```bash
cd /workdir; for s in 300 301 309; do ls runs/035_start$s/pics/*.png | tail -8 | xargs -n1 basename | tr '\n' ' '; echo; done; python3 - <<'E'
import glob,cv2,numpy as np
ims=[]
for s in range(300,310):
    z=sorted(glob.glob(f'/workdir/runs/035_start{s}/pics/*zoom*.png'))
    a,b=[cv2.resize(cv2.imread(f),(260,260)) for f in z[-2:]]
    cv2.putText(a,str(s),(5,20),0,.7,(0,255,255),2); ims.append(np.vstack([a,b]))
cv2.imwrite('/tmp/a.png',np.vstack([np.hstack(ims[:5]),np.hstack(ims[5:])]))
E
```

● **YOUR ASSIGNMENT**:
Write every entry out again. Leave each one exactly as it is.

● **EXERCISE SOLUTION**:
```bash
cd /workdir; for s in 300 301 309; do ls runs/035_start$s/pics/*.png | tail -8 | xargs -n1 basename | tr '\n' ' '; echo; done; python3 - <<'E'
import glob,cv2,numpy as np
ims=[]
for s in range(300,310):
    z=sorted(glob.glob(f'/workdir/runs/035_start{s}/pics/*zoom*.png'))
    a,b=[cv2.resize(cv2.imread(f),(260,260)) for f in z[-2:]]
    cv2.putText(a,str(s),(5,20),0,.7,(0,255,255),2); ims.append(np.vstack([a,b]))
cv2.imwrite('/tmp/a.png',np.vstack([np.hstack(ims[:5]),np.hstack(ims[5:])]))
E
```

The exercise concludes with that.